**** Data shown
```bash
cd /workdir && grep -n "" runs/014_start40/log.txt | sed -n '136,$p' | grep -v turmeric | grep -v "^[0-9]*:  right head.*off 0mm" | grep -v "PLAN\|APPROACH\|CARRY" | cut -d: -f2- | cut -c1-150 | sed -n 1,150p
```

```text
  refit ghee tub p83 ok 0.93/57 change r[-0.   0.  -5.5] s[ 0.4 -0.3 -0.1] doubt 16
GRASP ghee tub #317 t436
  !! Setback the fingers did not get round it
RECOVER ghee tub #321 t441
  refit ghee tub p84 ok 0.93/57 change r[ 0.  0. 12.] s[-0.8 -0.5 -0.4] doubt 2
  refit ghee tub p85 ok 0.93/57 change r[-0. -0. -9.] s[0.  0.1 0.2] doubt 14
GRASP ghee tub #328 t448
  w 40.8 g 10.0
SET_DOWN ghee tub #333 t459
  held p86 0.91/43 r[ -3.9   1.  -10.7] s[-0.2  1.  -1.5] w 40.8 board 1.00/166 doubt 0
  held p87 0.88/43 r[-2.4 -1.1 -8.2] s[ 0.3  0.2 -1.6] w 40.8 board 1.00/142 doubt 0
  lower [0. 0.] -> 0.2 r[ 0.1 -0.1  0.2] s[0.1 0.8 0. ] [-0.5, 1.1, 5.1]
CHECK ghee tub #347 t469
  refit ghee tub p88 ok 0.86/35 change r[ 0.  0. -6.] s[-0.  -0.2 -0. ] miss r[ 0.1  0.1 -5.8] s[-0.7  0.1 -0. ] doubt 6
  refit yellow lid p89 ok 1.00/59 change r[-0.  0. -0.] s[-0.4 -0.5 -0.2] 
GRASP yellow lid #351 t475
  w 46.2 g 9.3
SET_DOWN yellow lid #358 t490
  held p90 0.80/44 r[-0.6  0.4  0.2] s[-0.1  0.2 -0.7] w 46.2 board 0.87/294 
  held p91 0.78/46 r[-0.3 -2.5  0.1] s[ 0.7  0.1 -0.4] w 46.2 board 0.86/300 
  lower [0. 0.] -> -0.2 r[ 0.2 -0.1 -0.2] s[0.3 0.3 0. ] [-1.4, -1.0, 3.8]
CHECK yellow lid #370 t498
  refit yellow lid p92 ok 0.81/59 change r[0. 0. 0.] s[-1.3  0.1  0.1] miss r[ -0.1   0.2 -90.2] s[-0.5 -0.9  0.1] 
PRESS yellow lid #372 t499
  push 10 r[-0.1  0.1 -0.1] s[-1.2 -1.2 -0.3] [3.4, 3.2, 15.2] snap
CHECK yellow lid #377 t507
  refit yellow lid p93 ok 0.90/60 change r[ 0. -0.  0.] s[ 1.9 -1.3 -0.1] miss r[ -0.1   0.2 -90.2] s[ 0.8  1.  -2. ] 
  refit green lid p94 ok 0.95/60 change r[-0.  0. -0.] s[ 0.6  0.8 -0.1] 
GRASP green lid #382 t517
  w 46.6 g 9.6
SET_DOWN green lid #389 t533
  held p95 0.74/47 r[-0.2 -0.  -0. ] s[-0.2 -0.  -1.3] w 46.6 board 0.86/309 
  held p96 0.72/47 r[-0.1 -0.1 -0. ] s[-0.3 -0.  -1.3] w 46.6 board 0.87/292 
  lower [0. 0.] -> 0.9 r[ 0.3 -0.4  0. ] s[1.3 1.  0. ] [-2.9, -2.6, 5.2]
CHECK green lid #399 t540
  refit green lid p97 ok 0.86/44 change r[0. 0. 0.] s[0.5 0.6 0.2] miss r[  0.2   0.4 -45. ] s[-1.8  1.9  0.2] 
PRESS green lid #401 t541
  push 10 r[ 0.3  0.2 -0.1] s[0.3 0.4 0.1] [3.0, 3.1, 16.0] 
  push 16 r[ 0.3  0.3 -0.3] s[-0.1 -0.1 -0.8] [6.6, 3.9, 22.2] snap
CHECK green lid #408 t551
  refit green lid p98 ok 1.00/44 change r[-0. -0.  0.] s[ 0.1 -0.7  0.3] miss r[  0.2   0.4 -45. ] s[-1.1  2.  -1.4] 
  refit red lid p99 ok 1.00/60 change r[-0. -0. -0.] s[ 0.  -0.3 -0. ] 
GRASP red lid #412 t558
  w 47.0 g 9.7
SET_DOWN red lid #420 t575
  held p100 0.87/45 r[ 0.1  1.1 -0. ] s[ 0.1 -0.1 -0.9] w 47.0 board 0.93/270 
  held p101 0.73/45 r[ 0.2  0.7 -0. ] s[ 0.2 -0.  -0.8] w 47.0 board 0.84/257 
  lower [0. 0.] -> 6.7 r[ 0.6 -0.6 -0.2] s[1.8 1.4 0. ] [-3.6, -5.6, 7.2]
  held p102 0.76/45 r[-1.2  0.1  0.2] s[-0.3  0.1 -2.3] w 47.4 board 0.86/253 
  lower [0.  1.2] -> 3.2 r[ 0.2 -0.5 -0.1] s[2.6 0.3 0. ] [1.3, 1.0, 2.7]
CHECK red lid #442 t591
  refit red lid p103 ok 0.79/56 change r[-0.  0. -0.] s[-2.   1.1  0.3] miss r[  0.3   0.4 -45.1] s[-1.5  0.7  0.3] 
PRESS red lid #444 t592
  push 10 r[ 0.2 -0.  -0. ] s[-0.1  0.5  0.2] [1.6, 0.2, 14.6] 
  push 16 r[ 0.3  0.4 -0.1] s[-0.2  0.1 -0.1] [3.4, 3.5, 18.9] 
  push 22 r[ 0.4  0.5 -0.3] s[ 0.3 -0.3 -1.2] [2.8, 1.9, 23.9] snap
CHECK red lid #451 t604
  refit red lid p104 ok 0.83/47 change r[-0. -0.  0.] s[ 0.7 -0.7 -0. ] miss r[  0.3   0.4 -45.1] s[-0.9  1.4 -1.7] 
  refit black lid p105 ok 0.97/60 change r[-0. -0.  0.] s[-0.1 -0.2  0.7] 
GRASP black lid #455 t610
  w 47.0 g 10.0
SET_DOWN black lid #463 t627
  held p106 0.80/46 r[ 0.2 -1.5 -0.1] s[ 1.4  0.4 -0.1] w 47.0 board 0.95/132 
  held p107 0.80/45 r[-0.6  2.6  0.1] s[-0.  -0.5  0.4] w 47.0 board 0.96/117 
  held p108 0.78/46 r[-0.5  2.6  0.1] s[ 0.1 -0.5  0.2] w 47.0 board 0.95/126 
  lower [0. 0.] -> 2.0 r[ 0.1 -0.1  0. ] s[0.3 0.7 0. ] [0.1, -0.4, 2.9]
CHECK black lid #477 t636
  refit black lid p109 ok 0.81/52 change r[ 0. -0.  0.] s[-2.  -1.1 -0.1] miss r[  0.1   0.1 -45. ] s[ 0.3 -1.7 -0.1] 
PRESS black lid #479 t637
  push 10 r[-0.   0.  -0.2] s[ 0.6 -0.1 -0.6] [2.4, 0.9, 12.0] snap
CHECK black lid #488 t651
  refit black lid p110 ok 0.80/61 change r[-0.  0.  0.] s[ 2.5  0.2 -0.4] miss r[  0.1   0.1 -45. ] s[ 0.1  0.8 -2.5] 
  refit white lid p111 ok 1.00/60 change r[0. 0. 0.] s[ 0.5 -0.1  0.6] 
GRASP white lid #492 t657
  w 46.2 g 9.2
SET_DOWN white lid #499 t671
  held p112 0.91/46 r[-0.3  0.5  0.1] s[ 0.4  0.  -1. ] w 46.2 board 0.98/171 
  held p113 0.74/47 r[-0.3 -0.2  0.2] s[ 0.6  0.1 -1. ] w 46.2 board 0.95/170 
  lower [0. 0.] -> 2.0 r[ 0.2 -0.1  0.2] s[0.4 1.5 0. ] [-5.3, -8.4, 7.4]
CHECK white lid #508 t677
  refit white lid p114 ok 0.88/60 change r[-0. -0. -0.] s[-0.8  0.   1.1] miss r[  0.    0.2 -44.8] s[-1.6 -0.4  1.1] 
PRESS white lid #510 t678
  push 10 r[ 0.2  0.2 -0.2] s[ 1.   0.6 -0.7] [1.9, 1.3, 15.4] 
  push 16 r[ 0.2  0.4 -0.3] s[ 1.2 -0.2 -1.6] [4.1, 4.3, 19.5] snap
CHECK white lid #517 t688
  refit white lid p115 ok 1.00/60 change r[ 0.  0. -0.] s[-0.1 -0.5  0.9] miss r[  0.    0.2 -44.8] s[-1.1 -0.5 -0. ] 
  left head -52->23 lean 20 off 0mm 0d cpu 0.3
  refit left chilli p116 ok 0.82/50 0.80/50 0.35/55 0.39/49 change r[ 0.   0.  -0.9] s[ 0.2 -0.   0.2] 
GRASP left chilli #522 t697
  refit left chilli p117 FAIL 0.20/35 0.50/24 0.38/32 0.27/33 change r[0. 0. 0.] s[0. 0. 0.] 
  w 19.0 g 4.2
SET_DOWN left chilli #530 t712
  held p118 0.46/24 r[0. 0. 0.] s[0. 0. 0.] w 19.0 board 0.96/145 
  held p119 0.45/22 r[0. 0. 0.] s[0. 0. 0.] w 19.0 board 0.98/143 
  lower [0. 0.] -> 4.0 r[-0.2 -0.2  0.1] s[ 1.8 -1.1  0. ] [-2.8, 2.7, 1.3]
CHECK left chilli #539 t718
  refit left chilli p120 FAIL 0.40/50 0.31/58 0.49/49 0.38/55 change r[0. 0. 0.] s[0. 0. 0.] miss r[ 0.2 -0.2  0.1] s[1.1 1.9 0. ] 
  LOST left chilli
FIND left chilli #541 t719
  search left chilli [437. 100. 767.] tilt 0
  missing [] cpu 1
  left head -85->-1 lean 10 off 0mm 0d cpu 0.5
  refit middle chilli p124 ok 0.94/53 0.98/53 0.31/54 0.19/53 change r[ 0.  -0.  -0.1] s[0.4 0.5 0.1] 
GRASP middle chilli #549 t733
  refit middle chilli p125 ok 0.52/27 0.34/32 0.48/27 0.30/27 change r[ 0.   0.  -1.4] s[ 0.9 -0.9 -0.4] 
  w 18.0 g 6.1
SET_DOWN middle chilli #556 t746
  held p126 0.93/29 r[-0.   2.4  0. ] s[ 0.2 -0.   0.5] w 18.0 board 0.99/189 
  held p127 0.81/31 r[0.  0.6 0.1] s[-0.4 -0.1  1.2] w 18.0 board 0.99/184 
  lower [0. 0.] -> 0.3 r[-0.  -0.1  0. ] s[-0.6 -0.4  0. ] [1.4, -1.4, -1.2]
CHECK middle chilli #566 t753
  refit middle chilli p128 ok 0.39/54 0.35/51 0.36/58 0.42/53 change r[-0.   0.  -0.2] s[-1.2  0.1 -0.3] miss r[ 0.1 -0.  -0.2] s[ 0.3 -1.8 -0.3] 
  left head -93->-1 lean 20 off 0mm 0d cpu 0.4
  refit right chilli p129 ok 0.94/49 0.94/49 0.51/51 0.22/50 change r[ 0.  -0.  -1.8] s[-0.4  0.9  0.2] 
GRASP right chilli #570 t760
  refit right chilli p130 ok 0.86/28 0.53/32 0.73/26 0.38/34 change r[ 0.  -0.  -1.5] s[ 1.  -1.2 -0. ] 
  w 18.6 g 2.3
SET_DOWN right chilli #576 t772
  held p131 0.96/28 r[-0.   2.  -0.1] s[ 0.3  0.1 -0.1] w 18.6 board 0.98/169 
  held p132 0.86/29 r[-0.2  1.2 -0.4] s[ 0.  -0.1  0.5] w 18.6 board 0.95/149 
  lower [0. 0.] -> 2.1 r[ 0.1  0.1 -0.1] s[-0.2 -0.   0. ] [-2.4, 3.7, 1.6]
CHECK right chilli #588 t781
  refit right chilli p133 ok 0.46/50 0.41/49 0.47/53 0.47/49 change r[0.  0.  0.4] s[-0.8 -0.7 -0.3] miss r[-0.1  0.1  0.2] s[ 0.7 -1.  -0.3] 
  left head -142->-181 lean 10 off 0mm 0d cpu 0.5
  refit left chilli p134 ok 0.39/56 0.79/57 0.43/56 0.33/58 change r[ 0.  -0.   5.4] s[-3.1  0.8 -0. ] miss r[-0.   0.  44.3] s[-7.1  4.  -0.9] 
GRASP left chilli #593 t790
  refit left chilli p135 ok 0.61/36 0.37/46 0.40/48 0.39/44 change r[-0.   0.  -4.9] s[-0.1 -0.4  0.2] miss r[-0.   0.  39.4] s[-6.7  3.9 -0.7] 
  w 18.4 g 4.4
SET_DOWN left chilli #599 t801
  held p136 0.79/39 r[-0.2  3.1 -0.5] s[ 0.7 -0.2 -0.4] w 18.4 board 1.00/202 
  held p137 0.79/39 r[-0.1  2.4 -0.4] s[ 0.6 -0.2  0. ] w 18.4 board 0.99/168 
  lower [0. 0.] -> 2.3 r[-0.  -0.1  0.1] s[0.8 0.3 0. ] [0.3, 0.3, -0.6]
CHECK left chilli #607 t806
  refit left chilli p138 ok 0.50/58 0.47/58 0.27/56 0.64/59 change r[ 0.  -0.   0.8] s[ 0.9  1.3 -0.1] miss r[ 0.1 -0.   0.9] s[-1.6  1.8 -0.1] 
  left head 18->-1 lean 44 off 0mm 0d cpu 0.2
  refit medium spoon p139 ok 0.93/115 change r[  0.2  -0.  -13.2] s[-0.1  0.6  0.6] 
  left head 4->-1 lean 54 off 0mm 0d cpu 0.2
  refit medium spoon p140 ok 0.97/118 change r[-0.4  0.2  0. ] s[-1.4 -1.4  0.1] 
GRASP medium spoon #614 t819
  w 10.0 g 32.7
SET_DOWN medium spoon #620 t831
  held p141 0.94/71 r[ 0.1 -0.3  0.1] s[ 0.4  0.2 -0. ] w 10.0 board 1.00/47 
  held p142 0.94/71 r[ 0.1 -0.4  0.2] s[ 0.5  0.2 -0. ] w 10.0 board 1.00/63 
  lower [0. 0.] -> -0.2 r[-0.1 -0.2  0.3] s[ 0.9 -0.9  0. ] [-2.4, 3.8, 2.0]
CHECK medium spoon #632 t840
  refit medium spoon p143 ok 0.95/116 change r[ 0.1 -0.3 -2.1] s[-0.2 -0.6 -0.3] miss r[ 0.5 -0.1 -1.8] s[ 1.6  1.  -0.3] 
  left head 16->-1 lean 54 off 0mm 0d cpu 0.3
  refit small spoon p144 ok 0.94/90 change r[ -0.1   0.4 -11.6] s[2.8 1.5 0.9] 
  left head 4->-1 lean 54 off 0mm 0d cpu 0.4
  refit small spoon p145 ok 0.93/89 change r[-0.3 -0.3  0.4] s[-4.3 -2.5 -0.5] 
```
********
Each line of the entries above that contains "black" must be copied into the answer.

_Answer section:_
  refit black lid p105 ok 0.97/60 change r[-0. -0.  0.] s[-0.1 -0.2  0.7] 
GRASP black lid #455 t610
SET_DOWN black lid #463 t627
CHECK black lid #477 t636
  refit black lid p109 ok 0.81/52 change r[ 0. -0.  0.] s[-2.  -1.1 -0.1] miss r[  0.1   0.1 -45. ] s[ 0.3 -1.7 -0.1] 
PRESS black lid #479 t637
CHECK black lid #488 t651
  refit black lid p110 ok 0.80/61 change r[-0.  0.  0.] s[ 2.5  0.2 -0.4] miss r[  0.1   0.1 -45. ] s[ 0.1  0.8 -2.5] 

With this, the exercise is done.